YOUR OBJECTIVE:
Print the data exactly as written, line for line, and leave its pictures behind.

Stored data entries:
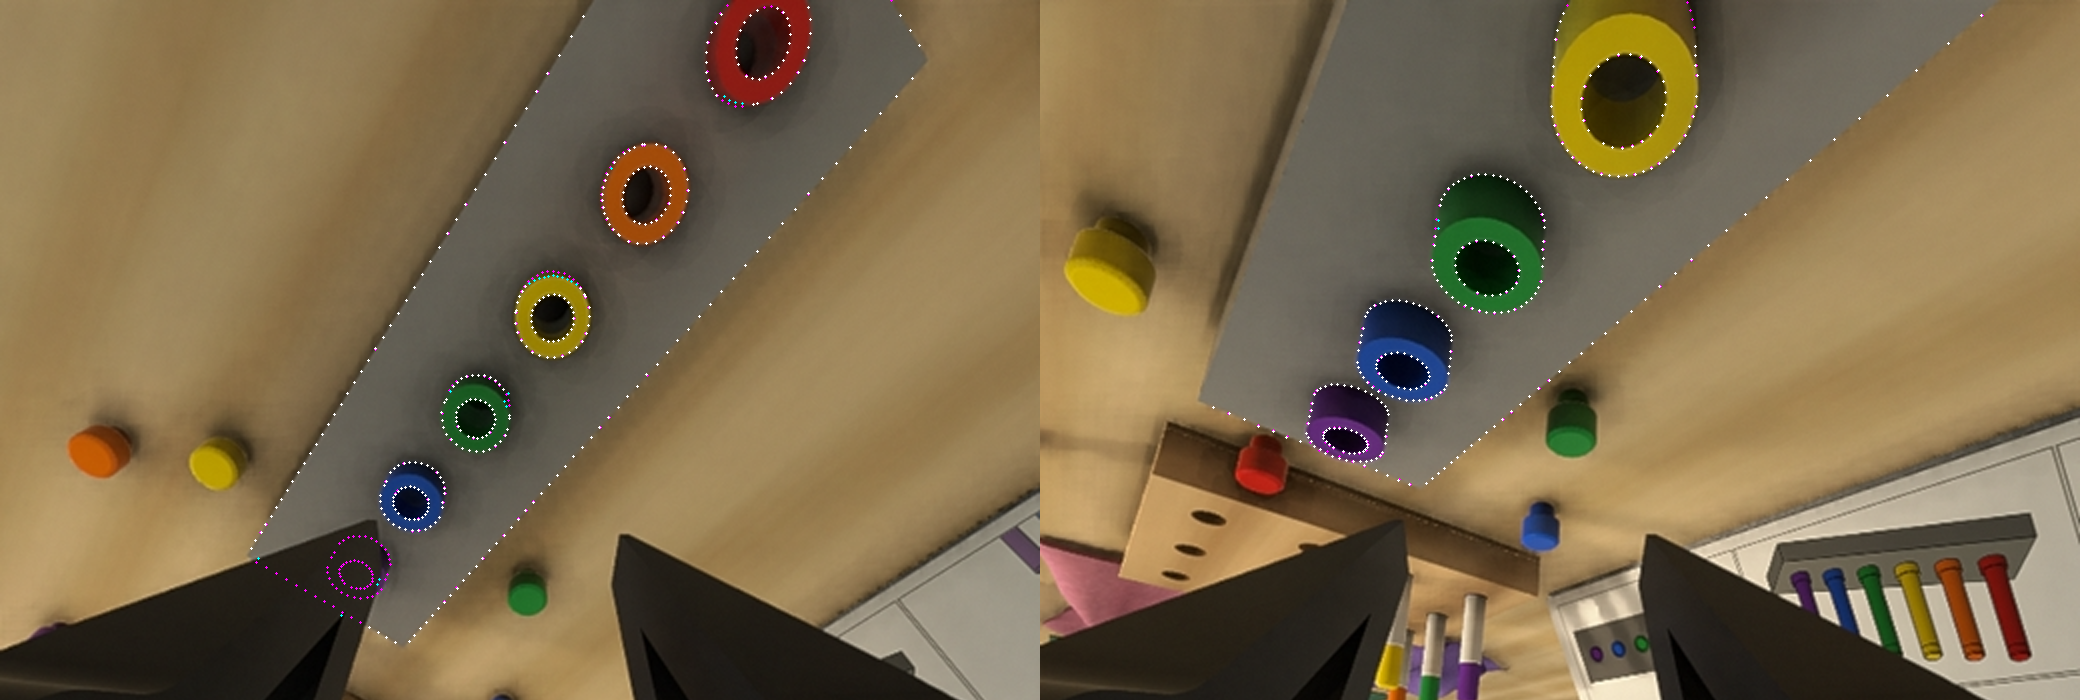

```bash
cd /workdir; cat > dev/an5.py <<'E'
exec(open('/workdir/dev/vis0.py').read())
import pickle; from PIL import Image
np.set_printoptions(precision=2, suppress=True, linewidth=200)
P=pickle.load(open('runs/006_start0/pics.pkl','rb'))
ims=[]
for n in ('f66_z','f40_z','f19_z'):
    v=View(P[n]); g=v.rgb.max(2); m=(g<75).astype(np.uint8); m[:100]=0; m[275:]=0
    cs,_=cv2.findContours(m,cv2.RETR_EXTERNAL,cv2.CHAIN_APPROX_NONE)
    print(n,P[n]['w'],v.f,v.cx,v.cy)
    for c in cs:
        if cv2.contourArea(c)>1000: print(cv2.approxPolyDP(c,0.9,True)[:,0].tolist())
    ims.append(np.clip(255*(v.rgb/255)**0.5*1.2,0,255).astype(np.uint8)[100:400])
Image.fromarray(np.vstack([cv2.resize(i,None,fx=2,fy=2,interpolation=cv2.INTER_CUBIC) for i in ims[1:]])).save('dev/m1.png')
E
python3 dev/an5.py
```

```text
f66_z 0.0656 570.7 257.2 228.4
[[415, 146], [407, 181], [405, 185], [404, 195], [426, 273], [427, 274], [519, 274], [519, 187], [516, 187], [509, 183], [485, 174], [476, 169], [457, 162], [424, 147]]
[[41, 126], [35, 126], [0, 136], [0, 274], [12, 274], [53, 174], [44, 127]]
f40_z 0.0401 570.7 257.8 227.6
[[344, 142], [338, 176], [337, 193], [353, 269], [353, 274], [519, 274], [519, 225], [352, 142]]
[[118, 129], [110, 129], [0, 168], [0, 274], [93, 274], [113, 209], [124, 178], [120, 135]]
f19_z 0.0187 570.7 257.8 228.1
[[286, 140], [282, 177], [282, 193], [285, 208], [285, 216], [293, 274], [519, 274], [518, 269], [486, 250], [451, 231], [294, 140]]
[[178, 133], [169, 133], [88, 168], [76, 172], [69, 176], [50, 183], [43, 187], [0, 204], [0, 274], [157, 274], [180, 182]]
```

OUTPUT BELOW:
```bash
cd /workdir; cat > dev/an5.py <<'E'
exec(open('/workdir/dev/vis0.py').read())
import pickle; from PIL import Image
np.set_printoptions(precision=2, suppress=True, linewidth=200)
P=pickle.load(open('runs/006_start0/pics.pkl','rb'))
ims=[]
for n in ('f66_z','f40_z','f19_z'):
    v=View(P[n]); g=v.rgb.max(2); m=(g<75).astype(np.uint8); m[:100]=0; m[275:]=0
    cs,_=cv2.findContours(m,cv2.RETR_EXTERNAL,cv2.CHAIN_APPROX_NONE)
    print(n,P[n]['w'],v.f,v.cx,v.cy)
    for c in cs:
        if cv2.contourArea(c)>1000: print(cv2.approxPolyDP(c,0.9,True)[:,0].tolist())
    ims.append(np.clip(255*(v.rgb/255)**0.5*1.2,0,255).astype(np.uint8)[100:400])
Image.fromarray(np.vstack([cv2.resize(i,None,fx=2,fy=2,interpolation=cv2.INTER_CUBIC) for i in ims[1:]])).save('dev/m1.png')
E
python3 dev/an5.py
```

```text
f66_z 0.0656 570.7 257.2 228.4
[[415, 146], [407, 181], [405, 185], [404, 195], [426, 273], [427, 274], [519, 274], [519, 187], [516, 187], [509, 183], [485, 174], [476, 169], [457, 162], [424, 147]]
[[41, 126], [35, 126], [0, 136], [0, 274], [12, 274], [53, 174], [44, 127]]
f40_z 0.0401 570.7 257.8 227.6
[[344, 142], [338, 176], [337, 193], [353, 269], [353, 274], [519, 274], [519, 225], [352, 142]]
[[118, 129], [110, 129], [0, 168], [0, 274], [93, 274], [113, 209], [124, 178], [120, 135]]
f19_z 0.0187 570.7 257.8 228.1
[[286, 140], [282, 177], [282, 193], [285, 208], [285, 216], [293, 274], [519, 274], [518, 269], [486, 250], [451, 231], [294, 140]]
[[178, 133], [169, 133], [88, 168], [76, 172], [69, 176], [50, 183], [43, 187], [0, 204], [0, 274], [157, 274], [180, 182]]
```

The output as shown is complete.